Очень многие крестятся. Крестятся и пожилые люди. Но большей частью интеллигентные.
— Вы говорите, что Мандельштам повторял вам, что история — это опытное поле для борьбы добра и зла.
История? Да. Вот видно — на нашем примере.
— Но как христианка вы должны верить, что, в конце концов, добро вырастет даже из ужасных страданий вашей страны в этом веке.
В этом столетии — не знаю, но, может быть, когда-нибудь. Во всяком случае, как Чаадаев говорил, «свет с Востока» — не придет. Чаадаев надеялся, что свет придет с Востока, но я не вижу этого. Сейчас никаких признаков нет.
— Вы никогда не думали о переходе в католичество?
Я — нет! Ося хотел стать католиком. А я привыкла в Софию ходить. После заграницы, после двух лет в Швейцарии, я жила в Киеве. Мне девять лет было. И нянька меня водила в Софийский собор. Я до сих пор не могу забыть его — и ездила с ним прощаться. Дивный собор! Ведь была когда-то Россия великой страной…
— Но положение в вашей стране стало немного лучше. Не думаете ли вы, что, если бы у молодежи было больше мужества, положение улучшилось бы?
Я думаю, что, если молодежь придет, она будет сталинистами, потому что она по-прежнему поверит в террор и в Ленина. Она не знает, что это первыми на них отразится.

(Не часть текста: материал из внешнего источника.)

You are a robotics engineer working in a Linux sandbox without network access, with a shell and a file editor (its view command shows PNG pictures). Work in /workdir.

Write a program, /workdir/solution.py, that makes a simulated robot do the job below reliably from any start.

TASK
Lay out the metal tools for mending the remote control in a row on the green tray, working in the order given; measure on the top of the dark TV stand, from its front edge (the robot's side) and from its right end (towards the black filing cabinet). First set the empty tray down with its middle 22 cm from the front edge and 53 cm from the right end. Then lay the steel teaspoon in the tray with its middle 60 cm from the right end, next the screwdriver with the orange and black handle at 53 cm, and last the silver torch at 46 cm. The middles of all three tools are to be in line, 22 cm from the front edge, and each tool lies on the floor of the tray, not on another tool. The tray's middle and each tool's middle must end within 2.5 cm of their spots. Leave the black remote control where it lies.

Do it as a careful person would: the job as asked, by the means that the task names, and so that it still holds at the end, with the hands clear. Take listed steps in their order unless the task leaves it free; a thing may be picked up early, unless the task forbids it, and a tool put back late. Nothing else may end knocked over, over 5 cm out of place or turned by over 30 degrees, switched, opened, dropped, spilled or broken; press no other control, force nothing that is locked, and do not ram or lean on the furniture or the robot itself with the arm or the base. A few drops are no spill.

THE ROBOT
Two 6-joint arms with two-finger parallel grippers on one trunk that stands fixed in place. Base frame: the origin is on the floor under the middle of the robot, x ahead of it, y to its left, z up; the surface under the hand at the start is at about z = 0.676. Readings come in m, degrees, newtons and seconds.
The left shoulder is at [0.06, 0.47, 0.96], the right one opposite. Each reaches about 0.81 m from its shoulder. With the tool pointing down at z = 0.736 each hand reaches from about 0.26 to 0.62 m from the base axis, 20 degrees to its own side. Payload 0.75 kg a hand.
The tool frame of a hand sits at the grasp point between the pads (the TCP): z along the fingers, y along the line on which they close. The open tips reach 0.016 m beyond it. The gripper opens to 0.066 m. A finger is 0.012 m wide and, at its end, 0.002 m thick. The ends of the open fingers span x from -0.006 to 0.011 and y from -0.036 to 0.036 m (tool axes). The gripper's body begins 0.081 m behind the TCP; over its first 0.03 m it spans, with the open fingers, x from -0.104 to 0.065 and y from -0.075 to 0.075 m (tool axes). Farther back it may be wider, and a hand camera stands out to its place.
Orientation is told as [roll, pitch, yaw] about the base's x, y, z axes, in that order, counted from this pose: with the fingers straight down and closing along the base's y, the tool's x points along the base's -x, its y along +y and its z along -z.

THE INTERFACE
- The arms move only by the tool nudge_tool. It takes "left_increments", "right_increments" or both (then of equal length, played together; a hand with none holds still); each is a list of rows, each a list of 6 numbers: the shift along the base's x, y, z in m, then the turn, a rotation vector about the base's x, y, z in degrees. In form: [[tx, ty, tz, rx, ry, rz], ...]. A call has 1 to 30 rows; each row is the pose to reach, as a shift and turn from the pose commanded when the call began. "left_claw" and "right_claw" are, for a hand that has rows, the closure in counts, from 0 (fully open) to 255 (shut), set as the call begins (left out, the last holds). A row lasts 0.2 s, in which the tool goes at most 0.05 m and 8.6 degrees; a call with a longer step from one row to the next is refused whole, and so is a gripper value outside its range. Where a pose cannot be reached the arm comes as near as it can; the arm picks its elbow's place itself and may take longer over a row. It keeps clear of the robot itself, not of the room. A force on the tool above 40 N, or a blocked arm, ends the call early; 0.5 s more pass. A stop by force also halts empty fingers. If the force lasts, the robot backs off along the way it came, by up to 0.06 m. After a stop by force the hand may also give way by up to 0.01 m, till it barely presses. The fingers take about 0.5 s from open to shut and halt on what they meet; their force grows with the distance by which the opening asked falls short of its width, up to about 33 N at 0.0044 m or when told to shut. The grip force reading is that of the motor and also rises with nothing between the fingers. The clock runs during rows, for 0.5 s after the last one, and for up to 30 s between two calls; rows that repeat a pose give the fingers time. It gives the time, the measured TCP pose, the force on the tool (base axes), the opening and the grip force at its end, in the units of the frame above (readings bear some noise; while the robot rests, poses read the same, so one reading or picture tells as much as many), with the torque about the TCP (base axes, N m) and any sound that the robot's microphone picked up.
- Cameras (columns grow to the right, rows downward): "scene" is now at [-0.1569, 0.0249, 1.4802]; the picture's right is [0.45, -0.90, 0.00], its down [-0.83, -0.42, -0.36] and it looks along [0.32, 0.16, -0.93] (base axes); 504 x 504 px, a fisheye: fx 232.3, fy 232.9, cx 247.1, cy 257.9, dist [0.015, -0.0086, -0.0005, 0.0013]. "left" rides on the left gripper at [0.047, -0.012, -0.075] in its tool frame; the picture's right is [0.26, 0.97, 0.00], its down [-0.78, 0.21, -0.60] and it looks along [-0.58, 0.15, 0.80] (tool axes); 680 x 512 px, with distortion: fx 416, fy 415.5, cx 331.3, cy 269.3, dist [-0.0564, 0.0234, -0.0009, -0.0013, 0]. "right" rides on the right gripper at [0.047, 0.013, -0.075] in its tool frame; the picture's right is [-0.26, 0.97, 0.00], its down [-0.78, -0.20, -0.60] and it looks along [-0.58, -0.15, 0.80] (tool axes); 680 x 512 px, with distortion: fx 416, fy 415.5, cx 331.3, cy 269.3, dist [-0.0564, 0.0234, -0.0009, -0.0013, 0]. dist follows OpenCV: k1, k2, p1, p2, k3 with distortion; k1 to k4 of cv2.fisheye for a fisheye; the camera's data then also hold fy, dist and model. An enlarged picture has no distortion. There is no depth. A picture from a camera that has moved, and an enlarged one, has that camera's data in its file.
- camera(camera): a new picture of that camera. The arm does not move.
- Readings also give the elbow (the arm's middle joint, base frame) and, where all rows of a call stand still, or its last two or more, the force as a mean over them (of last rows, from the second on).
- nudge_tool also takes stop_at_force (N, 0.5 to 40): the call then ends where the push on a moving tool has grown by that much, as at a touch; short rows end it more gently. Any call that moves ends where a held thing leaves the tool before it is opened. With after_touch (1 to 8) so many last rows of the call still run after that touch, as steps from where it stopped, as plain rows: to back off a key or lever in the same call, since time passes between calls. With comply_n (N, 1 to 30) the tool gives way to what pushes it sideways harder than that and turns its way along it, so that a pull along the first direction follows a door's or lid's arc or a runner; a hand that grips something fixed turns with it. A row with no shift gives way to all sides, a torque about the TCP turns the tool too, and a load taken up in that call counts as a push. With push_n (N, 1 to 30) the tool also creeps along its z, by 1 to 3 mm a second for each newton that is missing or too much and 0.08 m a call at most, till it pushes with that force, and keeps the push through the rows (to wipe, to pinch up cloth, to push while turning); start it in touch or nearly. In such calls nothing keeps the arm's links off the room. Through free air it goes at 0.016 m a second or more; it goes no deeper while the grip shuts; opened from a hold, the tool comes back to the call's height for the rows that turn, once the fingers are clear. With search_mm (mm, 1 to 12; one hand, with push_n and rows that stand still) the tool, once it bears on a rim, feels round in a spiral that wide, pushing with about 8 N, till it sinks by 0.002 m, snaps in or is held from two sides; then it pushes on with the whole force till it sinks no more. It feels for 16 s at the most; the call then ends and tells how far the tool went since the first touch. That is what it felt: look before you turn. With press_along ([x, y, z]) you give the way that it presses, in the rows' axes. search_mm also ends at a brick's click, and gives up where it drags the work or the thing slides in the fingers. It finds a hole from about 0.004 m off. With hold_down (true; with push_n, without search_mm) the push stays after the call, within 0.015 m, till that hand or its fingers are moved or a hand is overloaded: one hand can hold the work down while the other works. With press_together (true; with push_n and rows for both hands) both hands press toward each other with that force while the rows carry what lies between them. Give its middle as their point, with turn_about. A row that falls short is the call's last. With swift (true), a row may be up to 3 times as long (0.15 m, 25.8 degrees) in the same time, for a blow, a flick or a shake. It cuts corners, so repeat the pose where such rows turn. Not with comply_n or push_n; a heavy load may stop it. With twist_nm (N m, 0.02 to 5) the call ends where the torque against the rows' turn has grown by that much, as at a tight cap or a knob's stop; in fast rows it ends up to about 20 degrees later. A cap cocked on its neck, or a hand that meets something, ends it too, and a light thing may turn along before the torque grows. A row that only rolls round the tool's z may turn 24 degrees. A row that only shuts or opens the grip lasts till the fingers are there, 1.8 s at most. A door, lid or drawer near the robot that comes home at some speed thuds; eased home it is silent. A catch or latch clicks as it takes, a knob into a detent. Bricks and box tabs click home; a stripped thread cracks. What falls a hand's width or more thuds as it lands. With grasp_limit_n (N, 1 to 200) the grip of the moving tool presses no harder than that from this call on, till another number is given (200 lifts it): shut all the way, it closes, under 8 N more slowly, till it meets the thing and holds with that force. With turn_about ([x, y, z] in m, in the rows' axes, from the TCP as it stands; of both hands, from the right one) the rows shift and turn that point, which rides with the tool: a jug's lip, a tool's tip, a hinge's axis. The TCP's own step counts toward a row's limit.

— После всего, что вы пережили, с вашим опытом, что бы вы сказали молодежи России?
Бесполезно им говорить, они над старухой посмеются. Их вполне водка устраивает. Думаю, что сейчас уж ничего не спасет. Слишком долго это держится — шестьдесят лет… […]
Послесловие редакции — 1982
Самое сильное впечатление от этого интервью — то, что к Надежде Яковлевне Мандельштам, быть может, еще больше подходят слова, отнесенные ею к Ахматовой: «У нее не было нормальной старости»…
Окружающие могли ждать для нее еще многих несчастий — и дождались: опечатанной квартиры, полуукраденных похорон. Но все-таки всем было ясно, что на восьмом десятке ее, вдову Мандельштама, знаменитую на весь мир своими книгами, не посадят. Ее постоянное возвращение к теме возможного ареста иногда воспринималось почти как игра, — а было оно реальностью, страшным страхом перед смертью в лагере, быть может, сумасшедшей, невменяемой смертью, подобной смерти Мандельштама.
На фоне этого смешно спорить с голосом из-за гроба, даже когда этот голос несправедливо зол или несправедливо наивен. Кто способен ощутить эту внутреннюю «опустошенность» женщины, полжизни отдавшей на то, чтобы воскресить Мандельштама — «не человека, а список»?
Будь она жива, можно было бы с ней поспорить. Она сама была спорщицей, но любила спорщиков, любила противоречить и любила, чтобы ей противоречили. Ее высказывания — зачастую провокация. Но ответить на эту провокацию мы уже не можем.